On May 10, 2025, Soaky Mountain Waterpark officially opened "Rafter's Rage", produced by WhiteWater West. It is a six-person raft ride that starts roughly eight stories in the air and spans 825 feet. The ride is capable of reaching speeds of up to 19 miles per hour.

==Local impact==
Wilderness at the Smokies stands as the largest tax contributor in the city of Sevierville. The resort also reinvests capital back into itself, typically creating new jobs for the community.
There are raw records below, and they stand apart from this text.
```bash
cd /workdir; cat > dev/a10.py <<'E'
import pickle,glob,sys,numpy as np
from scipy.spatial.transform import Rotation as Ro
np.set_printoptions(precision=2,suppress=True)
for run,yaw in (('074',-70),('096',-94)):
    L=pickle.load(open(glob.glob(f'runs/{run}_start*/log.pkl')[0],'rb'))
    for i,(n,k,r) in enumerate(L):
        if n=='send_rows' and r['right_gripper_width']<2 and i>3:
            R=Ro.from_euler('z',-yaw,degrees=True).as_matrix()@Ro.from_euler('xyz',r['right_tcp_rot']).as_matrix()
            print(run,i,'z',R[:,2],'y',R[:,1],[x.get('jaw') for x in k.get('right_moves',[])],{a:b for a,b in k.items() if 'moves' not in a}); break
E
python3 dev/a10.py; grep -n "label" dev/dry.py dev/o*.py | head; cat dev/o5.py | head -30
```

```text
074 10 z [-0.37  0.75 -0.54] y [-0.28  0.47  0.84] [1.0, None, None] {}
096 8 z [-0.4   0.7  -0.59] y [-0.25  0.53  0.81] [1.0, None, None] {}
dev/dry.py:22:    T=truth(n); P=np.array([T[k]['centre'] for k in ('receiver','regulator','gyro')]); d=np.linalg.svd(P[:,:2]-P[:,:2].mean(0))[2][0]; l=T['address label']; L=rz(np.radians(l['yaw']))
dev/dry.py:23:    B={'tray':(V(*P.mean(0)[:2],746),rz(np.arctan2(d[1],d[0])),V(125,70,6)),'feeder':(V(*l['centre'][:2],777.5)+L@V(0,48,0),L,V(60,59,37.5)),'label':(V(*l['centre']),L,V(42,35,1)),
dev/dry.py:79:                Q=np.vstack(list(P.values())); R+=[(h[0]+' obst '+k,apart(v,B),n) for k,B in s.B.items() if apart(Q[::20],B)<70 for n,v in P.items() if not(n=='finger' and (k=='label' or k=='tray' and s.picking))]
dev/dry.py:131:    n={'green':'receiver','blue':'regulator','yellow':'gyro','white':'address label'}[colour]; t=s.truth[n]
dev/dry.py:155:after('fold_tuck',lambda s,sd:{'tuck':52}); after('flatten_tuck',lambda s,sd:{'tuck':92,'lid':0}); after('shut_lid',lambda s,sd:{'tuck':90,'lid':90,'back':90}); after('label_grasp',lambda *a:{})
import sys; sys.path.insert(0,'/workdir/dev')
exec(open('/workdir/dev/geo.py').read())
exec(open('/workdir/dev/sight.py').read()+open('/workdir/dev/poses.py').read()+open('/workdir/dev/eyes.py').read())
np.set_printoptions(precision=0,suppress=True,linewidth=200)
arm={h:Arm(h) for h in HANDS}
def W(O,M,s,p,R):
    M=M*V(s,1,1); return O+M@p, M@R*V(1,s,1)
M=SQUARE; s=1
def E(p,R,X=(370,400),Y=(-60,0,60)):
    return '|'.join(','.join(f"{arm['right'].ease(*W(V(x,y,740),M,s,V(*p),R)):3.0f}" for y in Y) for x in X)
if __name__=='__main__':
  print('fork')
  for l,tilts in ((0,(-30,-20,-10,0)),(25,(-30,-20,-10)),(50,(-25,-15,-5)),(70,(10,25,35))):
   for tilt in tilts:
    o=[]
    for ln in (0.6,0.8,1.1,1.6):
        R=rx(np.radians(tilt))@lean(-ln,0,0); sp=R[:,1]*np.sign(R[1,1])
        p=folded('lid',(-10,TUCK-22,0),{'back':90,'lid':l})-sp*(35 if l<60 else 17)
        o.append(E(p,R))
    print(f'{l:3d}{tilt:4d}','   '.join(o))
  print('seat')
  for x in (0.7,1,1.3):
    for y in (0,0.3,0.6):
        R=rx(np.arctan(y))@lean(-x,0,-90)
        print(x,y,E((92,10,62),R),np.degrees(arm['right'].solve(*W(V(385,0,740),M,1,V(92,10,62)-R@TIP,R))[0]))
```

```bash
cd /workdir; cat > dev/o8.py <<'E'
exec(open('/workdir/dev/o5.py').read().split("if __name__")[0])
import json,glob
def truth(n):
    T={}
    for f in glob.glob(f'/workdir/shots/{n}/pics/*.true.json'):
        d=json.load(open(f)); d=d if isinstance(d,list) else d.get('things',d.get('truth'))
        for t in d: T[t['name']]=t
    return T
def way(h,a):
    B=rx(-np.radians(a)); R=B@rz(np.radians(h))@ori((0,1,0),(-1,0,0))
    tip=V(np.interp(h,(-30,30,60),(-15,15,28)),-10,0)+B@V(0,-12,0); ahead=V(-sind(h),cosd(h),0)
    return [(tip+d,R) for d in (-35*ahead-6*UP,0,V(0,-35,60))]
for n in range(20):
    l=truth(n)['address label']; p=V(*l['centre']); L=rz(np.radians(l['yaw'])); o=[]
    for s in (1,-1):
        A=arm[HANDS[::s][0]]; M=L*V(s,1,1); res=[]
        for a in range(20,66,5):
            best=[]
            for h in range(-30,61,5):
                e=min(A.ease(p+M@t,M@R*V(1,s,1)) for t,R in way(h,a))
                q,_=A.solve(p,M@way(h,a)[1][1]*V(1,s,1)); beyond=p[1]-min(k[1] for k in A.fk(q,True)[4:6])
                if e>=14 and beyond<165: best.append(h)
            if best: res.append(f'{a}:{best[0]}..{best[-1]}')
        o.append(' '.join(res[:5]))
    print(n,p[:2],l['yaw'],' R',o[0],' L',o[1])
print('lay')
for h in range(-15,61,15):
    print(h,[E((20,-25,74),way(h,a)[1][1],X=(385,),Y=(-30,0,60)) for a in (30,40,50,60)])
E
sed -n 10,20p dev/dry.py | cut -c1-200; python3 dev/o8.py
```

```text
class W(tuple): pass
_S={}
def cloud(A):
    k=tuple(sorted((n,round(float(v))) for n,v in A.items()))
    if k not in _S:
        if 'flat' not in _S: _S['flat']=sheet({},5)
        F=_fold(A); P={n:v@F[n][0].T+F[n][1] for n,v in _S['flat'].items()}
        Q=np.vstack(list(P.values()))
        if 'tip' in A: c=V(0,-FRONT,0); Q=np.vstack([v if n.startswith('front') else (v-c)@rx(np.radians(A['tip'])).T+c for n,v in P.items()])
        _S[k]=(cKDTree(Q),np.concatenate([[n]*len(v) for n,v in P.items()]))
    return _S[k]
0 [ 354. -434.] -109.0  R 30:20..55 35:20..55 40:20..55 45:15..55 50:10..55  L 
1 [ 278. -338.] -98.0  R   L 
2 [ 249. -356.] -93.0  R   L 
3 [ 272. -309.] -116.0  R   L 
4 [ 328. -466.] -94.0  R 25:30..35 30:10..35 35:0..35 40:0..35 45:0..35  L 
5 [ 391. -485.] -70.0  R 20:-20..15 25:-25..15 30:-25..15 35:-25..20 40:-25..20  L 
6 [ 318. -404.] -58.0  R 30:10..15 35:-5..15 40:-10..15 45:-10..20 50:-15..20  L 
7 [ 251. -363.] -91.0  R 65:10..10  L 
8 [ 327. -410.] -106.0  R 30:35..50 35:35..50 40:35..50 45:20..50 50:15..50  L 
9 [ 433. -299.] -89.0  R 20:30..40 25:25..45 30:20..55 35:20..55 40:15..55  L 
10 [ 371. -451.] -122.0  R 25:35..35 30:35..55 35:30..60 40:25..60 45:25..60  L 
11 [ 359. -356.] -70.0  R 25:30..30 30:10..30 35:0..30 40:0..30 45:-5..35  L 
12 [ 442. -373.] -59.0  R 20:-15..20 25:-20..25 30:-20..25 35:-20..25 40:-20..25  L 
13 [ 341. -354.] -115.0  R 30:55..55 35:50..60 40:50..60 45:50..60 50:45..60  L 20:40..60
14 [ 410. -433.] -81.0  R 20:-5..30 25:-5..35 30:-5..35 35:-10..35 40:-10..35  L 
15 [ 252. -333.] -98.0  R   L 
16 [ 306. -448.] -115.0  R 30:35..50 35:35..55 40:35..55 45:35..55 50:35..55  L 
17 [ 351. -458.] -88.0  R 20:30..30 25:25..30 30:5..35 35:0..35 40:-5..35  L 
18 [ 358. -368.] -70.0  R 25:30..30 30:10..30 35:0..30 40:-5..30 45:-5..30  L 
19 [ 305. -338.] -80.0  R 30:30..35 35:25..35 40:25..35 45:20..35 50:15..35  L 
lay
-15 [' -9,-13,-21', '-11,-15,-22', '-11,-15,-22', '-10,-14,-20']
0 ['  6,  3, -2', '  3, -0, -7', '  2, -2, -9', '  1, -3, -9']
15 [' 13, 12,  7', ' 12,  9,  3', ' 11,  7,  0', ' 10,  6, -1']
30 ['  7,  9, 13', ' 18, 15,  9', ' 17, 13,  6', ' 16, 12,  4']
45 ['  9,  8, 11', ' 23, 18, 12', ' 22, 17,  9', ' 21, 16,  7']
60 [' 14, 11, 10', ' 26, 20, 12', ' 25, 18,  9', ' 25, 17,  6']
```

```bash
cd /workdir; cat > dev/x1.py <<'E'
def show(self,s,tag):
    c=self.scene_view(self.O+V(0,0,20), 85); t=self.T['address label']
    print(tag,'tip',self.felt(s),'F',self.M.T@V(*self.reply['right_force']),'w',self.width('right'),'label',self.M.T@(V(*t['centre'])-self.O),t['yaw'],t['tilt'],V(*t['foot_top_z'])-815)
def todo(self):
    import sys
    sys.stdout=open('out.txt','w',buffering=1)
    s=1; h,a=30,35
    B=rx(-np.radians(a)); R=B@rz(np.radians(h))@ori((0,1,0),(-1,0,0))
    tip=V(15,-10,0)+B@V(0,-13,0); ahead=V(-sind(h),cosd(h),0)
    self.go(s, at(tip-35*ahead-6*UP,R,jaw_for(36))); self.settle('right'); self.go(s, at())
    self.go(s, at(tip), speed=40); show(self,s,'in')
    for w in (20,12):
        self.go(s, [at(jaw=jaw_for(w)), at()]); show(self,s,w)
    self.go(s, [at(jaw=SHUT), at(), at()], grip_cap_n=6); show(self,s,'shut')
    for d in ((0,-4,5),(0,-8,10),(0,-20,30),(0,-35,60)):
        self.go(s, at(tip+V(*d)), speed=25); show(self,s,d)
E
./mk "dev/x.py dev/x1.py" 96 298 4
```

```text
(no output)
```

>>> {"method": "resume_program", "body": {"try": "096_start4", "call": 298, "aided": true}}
The resort is also the second largest tourism industry investor in Sevier County, placed right behind Dollywood.

==Waterparks==
===Wild WaterDome===
- 66000 sqft
- tan-through roof
- "The Great Wave" - 10,000 square foot wave pool
- "Storm Chaser"(ProSlide Tornado with lighting and sound effects)
- ”Ridge Runner”(WhiteWater West Master Blaster water coaster)
- ”Kaleidoscope Kavern”
- "Smokies Surf Rider" (Flowrider)
- "Washout Mountain" interactive multi-level water play structure with 500 USgal tipping bucket
- "Snapping Turtle Activity Pool" indoor/outdoor activity pool.
- "Magnollia Grove" indoor/outdoor hot tub
- "Trail Twisters Tube Slides" (two enclosed Proslide tube slides)
- "Runaway canyon" Proslide dark Mammoth style enclosed family raft ride with water curtains, more than 450 ft, five stories high, featuring a total drop of almost 60 ft, uses 800 USgal of water per minute.
- "Flying Squirrel Play Area" Toddler area with zero-depth entry, two small side-by-side slides, swing and bounce tree, teeter-totter, tree house that dumps water with a spray feature
- "Grizzly's Grill" Snack Bar
- "Dippin Dots" Stand

===Salamander Springs===
- 65000 sqft.
- "The Timber Rattler," a 207 ft tube slide.
- "The River Otter," a 180 ft body slide.
- "Lunker's Landing," an interactive water play structure with 3 slides, tipping bucket, and play-and-spray features.
- "Catfish Corral" activity pool with three basketball hoops.
- "Minnow Marsh," a kiddie zero-depth entry pool.
- "Wildflower Lagoon" hot tub.
- "Cyote Cove" snack bar.
- Back Country arcade and game room.

===Lake Wilderness===
- 5 acre in size.
- "Washout Wilderness Rapids" wave pool.
- "Catalooche Creek Adventure River" (752 ft lazy river).
- "Smoky Mountain Crossing Cabanas" (private poolside cabanas).
- "Catalooche Creek Adventure Golf".
- "The Wall" waterslide.
- Treehouse Springs- A Kids Water Play Area
- Cyclone Racers- 4 Lane Racing Mat Slides
- Wild Vortex- Drop Pod Looping Waterslide

===Soaky Mountain===
- American Racer's Rush; A tube slide colored to those of the American Flag.
- Avalaunch; Water coaster with four RocketBlast uphill sections, four saucers, and a final half pipe.
- Black Bear Rapids; Adventure river.
- Blue Mountain Mayhem; A 5-person raft slide with two giant wall elements.
- Boomer's Bay; Collection of children's slides, in many cases miniatures of other attractions.
- Copperhead Clash; A pair of tube slides that race each other through side-by-side sections.
- Cottonmouth Coils; A tube slide with three tight helixes.
- Coyote Springs; Relaxed pool area.
- Hang 10essee; Flowrider.
- Rafter's Rage; A 6-person raft slide featuring WhiteWater West's first-ever Wall Runner zero-gravity curves.
- Rainbow Revenge; A 5-person raft slide featuring multicolored interiors and three saucers.
- Slippery Slamanders; Inflatable obstacle course.
- Soaky Surge; 35,000 square foot wave pool.
- Splash & Furious; A four-lane mat racer.
- The Edge; Duelling master blaster water coasters with transparent half pipe finales.
- The Hive; A water play structure with several slides and features.
- Timber Rattler's Rage; A tube slide with a trio of funnels.
- Whoop & Holler; A pair of thrilling body slides, one of which utilizes a trapdoor capsule and two helixes and the other a steep drop.

==Wilderness Rafting==
- In May 2010 Wilderness Rafting was added.

==Hotels==

River Lodge
A condominium resort with multi-room suites, the hotel is connected to the Lake Wilderness outdoor waterpark and Wild WaterDome indoor water park.

Stone Hill Lodge
The hotel is connected to the Salamander Springs outdoor waterpark and the Sevierville events center. The Stone Hill Lodge has meeting spaces and four-person standard rooms.